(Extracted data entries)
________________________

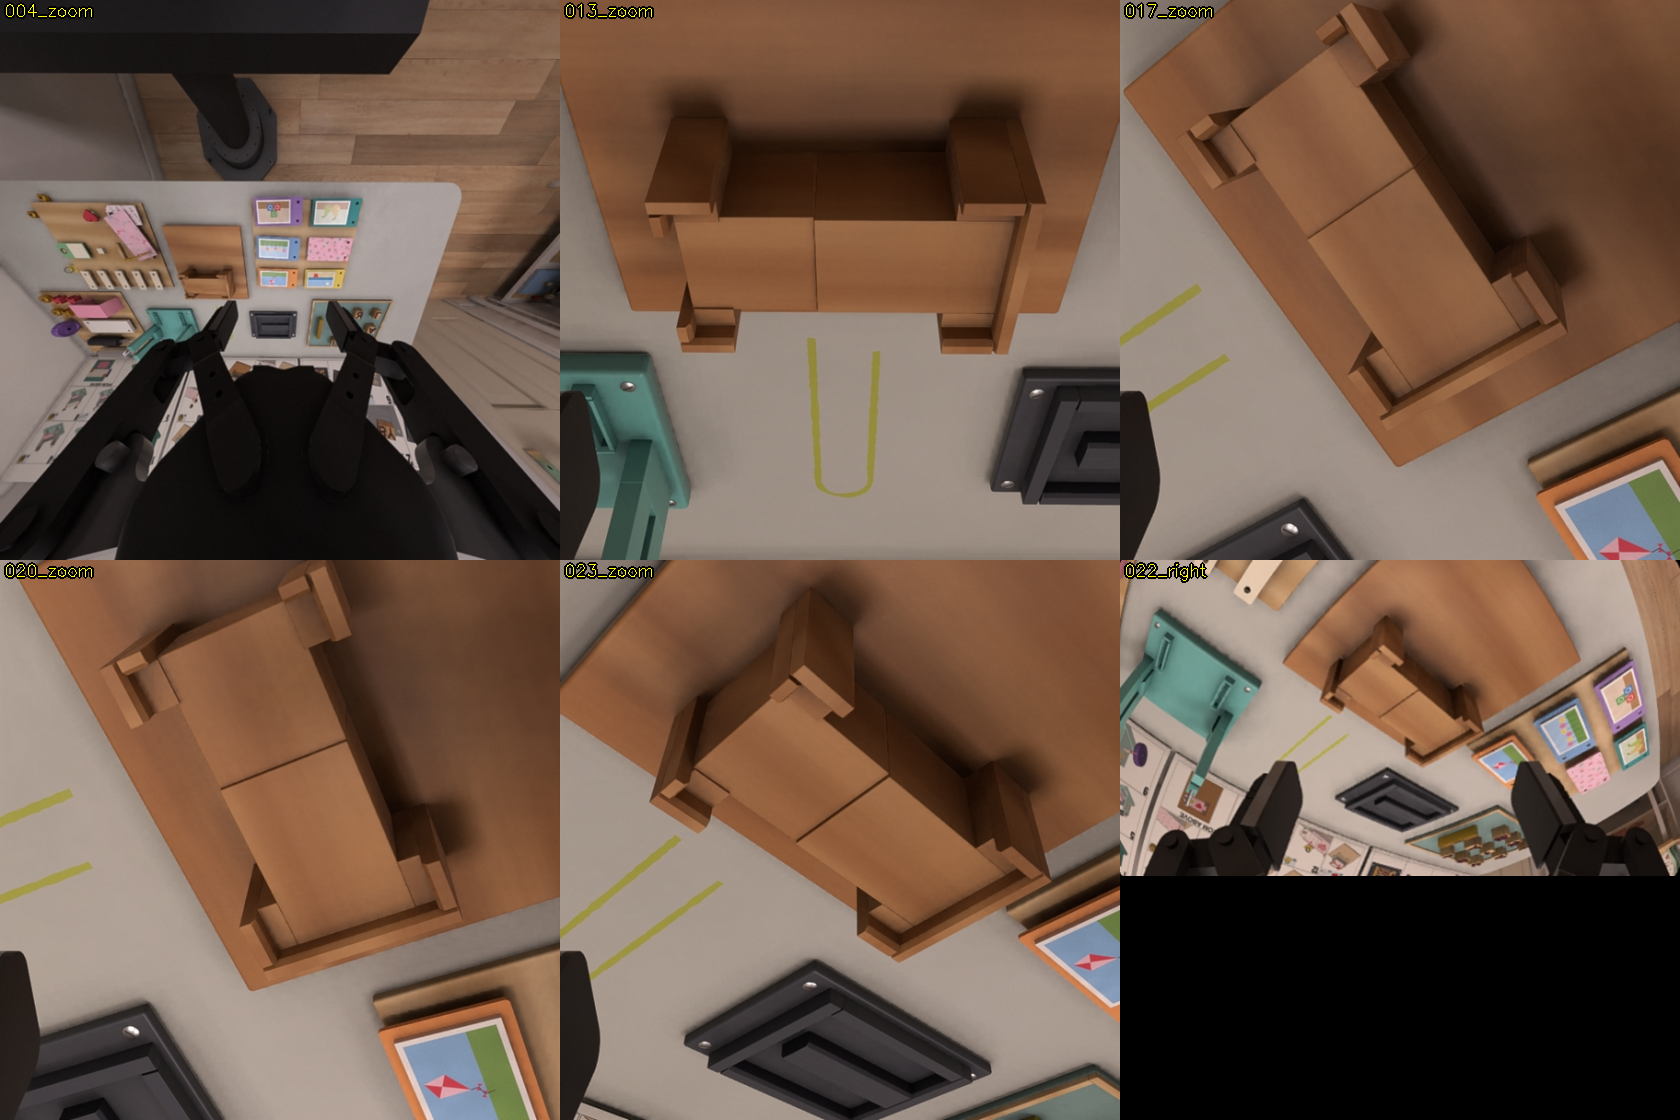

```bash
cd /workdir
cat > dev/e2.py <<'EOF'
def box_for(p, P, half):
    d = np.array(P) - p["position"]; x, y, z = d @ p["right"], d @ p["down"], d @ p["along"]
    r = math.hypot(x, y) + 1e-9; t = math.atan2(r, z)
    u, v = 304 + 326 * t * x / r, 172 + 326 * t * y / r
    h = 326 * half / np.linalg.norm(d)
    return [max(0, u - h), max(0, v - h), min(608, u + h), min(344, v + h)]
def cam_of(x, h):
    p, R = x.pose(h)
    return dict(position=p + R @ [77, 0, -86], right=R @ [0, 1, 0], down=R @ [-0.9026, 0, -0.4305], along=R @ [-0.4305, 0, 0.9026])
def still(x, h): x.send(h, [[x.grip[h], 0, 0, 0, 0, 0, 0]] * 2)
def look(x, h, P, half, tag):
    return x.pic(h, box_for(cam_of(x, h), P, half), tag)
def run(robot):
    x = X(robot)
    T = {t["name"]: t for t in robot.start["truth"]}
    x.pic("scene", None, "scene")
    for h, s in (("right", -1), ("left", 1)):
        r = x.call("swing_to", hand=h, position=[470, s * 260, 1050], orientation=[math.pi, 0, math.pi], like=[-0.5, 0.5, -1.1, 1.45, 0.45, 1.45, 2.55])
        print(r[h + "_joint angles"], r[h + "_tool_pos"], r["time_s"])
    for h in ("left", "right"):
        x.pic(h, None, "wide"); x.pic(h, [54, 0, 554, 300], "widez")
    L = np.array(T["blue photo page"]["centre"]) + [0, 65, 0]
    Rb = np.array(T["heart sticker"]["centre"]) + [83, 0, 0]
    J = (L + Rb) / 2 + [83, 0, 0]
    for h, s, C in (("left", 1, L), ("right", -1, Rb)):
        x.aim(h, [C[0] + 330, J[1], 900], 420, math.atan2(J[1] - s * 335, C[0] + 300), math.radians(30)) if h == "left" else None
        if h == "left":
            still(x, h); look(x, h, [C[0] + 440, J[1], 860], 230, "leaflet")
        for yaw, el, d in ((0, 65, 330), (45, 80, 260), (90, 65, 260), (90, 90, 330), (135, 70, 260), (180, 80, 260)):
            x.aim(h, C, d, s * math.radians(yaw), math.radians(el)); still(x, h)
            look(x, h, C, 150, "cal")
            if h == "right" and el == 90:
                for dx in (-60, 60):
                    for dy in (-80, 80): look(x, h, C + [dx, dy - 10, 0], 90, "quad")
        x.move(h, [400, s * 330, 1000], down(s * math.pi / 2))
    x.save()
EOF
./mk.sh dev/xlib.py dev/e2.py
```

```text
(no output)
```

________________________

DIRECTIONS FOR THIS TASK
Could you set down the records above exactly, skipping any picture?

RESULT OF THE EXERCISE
```bash
cd /workdir
cat > dev/e2.py <<'EOF'
def box_for(p, P, half):
    d = np.array(P) - p["position"]; x, y, z = d @ p["right"], d @ p["down"], d @ p["along"]
    r = math.hypot(x, y) + 1e-9; t = math.atan2(r, z)
    u, v = 304 + 326 * t * x / r, 172 + 326 * t * y / r
    h = 326 * half / np.linalg.norm(d)
    return [max(0, u - h), max(0, v - h), min(608, u + h), min(344, v + h)]
def cam_of(x, h):
    p, R = x.pose(h)
    return dict(position=p + R @ [77, 0, -86], right=R @ [0, 1, 0], down=R @ [-0.9026, 0, -0.4305], along=R @ [-0.4305, 0, 0.9026])
def still(x, h): x.send(h, [[x.grip[h], 0, 0, 0, 0, 0, 0]] * 2)
def look(x, h, P, half, tag):
    return x.pic(h, box_for(cam_of(x, h), P, half), tag)
def run(robot):
    x = X(robot)
    T = {t["name"]: t for t in robot.start["truth"]}
    x.pic("scene", None, "scene")
    for h, s in (("right", -1), ("left", 1)):
        r = x.call("swing_to", hand=h, position=[470, s * 260, 1050], orientation=[math.pi, 0, math.pi], like=[-0.5, 0.5, -1.1, 1.45, 0.45, 1.45, 2.55])
        print(r[h + "_joint angles"], r[h + "_tool_pos"], r["time_s"])
    for h in ("left", "right"):
        x.pic(h, None, "wide"); x.pic(h, [54, 0, 554, 300], "widez")
    L = np.array(T["blue photo page"]["centre"]) + [0, 65, 0]
    Rb = np.array(T["heart sticker"]["centre"]) + [83, 0, 0]
    J = (L + Rb) / 2 + [83, 0, 0]
    for h, s, C in (("left", 1, L), ("right", -1, Rb)):
        x.aim(h, [C[0] + 330, J[1], 900], 420, math.atan2(J[1] - s * 335, C[0] + 300), math.radians(30)) if h == "left" else None
        if h == "left":
            still(x, h); look(x, h, [C[0] + 440, J[1], 860], 230, "leaflet")
        for yaw, el, d in ((0, 65, 330), (45, 80, 260), (90, 65, 260), (90, 90, 330), (135, 70, 260), (180, 80, 260)):
            x.aim(h, C, d, s * math.radians(yaw), math.radians(el)); still(x, h)
            look(x, h, C, 150, "cal")
            if h == "right" and el == 90:
                for dx in (-60, 60):
                    for dy in (-80, 80): look(x, h, C + [dx, dy - 10, 0], 90, "quad")
        x.move(h, [400, s * 330, 1000], down(s * math.pi / 2))
    x.save()
EOF
./mk.sh dev/xlib.py dev/e2.py
```

```text
(no output)
```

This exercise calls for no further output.